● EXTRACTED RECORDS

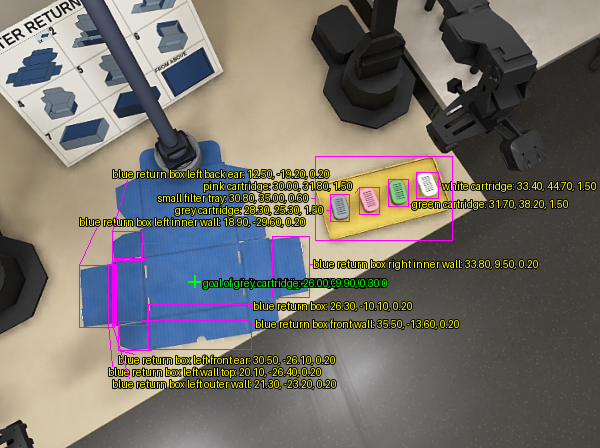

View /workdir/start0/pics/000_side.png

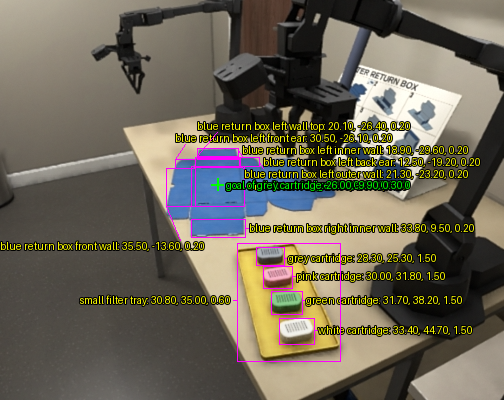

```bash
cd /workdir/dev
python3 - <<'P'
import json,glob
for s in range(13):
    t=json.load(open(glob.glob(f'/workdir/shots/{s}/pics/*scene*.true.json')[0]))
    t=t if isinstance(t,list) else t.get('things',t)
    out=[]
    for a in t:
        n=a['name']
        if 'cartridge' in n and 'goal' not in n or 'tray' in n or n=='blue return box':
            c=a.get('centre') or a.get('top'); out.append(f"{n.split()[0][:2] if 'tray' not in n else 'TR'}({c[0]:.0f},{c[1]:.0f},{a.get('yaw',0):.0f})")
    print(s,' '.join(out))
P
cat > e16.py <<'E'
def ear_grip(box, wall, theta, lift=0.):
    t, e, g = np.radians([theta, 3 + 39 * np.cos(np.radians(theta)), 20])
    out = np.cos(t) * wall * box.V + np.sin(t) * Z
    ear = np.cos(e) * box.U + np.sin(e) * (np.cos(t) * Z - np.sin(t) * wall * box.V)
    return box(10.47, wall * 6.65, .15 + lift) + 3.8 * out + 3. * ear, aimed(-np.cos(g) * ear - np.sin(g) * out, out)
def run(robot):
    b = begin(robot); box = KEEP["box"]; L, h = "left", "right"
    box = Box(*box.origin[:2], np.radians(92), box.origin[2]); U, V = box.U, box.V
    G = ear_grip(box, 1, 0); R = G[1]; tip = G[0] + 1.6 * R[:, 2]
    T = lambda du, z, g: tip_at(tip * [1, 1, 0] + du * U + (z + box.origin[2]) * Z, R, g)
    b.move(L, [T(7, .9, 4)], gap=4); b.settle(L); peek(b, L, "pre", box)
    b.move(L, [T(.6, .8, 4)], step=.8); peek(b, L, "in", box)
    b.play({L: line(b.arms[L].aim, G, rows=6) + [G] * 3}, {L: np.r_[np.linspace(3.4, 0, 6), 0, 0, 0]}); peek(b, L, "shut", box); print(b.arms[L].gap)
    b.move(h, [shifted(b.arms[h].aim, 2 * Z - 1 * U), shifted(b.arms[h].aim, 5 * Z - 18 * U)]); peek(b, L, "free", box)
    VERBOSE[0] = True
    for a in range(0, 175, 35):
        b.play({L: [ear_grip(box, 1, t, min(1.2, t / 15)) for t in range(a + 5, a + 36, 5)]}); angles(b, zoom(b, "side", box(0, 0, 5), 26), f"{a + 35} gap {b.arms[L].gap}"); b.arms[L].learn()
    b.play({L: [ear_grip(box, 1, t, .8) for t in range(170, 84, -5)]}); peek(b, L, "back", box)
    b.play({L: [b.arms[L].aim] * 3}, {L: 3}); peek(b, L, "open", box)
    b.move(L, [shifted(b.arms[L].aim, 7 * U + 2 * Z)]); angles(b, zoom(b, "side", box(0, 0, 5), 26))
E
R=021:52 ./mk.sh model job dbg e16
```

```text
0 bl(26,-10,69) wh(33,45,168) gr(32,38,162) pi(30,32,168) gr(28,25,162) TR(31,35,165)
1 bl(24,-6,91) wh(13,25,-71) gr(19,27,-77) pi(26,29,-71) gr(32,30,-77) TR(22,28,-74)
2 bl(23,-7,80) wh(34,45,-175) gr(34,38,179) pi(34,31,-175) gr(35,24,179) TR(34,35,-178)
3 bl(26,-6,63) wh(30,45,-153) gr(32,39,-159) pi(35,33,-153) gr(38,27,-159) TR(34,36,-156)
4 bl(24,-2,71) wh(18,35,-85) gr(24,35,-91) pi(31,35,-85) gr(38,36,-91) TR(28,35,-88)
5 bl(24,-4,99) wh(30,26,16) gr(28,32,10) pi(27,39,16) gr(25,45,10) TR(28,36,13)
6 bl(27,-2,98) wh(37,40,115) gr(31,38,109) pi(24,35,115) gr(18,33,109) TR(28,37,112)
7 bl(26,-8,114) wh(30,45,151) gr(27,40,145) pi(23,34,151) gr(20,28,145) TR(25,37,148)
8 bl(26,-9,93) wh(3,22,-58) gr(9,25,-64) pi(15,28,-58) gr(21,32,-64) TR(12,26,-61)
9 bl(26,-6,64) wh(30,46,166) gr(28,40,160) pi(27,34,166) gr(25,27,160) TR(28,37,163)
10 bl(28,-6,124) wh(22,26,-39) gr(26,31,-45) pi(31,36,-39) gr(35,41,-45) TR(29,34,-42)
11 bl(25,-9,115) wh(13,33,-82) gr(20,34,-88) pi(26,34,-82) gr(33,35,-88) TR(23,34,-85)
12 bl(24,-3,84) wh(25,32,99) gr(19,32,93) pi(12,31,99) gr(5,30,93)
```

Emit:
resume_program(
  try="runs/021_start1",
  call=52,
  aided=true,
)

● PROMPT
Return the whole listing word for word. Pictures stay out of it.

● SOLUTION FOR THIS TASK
View /workdir/start0/pics/000_side.png


```bash
cd /workdir/dev
python3 - <<'P'
import json,glob
for s in range(13):
    t=json.load(open(glob.glob(f'/workdir/shots/{s}/pics/*scene*.true.json')[0]))
    t=t if isinstance(t,list) else t.get('things',t)
    out=[]
    for a in t:
        n=a['name']
        if 'cartridge' in n and 'goal' not in n or 'tray' in n or n=='blue return box':
            c=a.get('centre') or a.get('top'); out.append(f"{n.split()[0][:2] if 'tray' not in n else 'TR'}({c[0]:.0f},{c[1]:.0f},{a.get('yaw',0):.0f})")
    print(s,' '.join(out))
P
cat > e16.py <<'E'
def ear_grip(box, wall, theta, lift=0.):
    t, e, g = np.radians([theta, 3 + 39 * np.cos(np.radians(theta)), 20])
    out = np.cos(t) * wall * box.V + np.sin(t) * Z
    ear = np.cos(e) * box.U + np.sin(e) * (np.cos(t) * Z - np.sin(t) * wall * box.V)
    return box(10.47, wall * 6.65, .15 + lift) + 3.8 * out + 3. * ear, aimed(-np.cos(g) * ear - np.sin(g) * out, out)
def run(robot):
    b = begin(robot); box = KEEP["box"]; L, h = "left", "right"
    box = Box(*box.origin[:2], np.radians(92), box.origin[2]); U, V = box.U, box.V
    G = ear_grip(box, 1, 0); R = G[1]; tip = G[0] + 1.6 * R[:, 2]
    T = lambda du, z, g: tip_at(tip * [1, 1, 0] + du * U + (z + box.origin[2]) * Z, R, g)
    b.move(L, [T(7, .9, 4)], gap=4); b.settle(L); peek(b, L, "pre", box)
    b.move(L, [T(.6, .8, 4)], step=.8); peek(b, L, "in", box)
    b.play({L: line(b.arms[L].aim, G, rows=6) + [G] * 3}, {L: np.r_[np.linspace(3.4, 0, 6), 0, 0, 0]}); peek(b, L, "shut", box); print(b.arms[L].gap)
    b.move(h, [shifted(b.arms[h].aim, 2 * Z - 1 * U), shifted(b.arms[h].aim, 5 * Z - 18 * U)]); peek(b, L, "free", box)
    VERBOSE[0] = True
    for a in range(0, 175, 35):
        b.play({L: [ear_grip(box, 1, t, min(1.2, t / 15)) for t in range(a + 5, a + 36, 5)]}); angles(b, zoom(b, "side", box(0, 0, 5), 26), f"{a + 35} gap {b.arms[L].gap}"); b.arms[L].learn()
    b.play({L: [ear_grip(box, 1, t, .8) for t in range(170, 84, -5)]}); peek(b, L, "back", box)
    b.play({L: [b.arms[L].aim] * 3}, {L: 3}); peek(b, L, "open", box)
    b.move(L, [shifted(b.arms[L].aim, 7 * U + 2 * Z)]); angles(b, zoom(b, "side", box(0, 0, 5), 26))
E
R=021:52 ./mk.sh model job dbg e16
```

```text
0 bl(26,-10,69) wh(33,45,168) gr(32,38,162) pi(30,32,168) gr(28,25,162) TR(31,35,165)
1 bl(24,-6,91) wh(13,25,-71) gr(19,27,-77) pi(26,29,-71) gr(32,30,-77) TR(22,28,-74)
2 bl(23,-7,80) wh(34,45,-175) gr(34,38,179) pi(34,31,-175) gr(35,24,179) TR(34,35,-178)
3 bl(26,-6,63) wh(30,45,-153) gr(32,39,-159) pi(35,33,-153) gr(38,27,-159) TR(34,36,-156)
4 bl(24,-2,71) wh(18,35,-85) gr(24,35,-91) pi(31,35,-85) gr(38,36,-91) TR(28,35,-88)
5 bl(24,-4,99) wh(30,26,16) gr(28,32,10) pi(27,39,16) gr(25,45,10) TR(28,36,13)
6 bl(27,-2,98) wh(37,40,115) gr(31,38,109) pi(24,35,115) gr(18,33,109) TR(28,37,112)
7 bl(26,-8,114) wh(30,45,151) gr(27,40,145) pi(23,34,151) gr(20,28,145) TR(25,37,148)
8 bl(26,-9,93) wh(3,22,-58) gr(9,25,-64) pi(15,28,-58) gr(21,32,-64) TR(12,26,-61)
9 bl(26,-6,64) wh(30,46,166) gr(28,40,160) pi(27,34,166) gr(25,27,160) TR(28,37,163)
10 bl(28,-6,124) wh(22,26,-39) gr(26,31,-45) pi(31,36,-39) gr(35,41,-45) TR(29,34,-42)
11 bl(25,-9,115) wh(13,33,-82) gr(20,34,-88) pi(26,34,-82) gr(33,35,-88) TR(23,34,-85)
12 bl(24,-3,84) wh(25,32,99) gr(19,32,93) pi(12,31,99) gr(5,30,93)
```

Emit:
resume_program(
  try="runs/021_start1",
  call=52,
  aided=true,
)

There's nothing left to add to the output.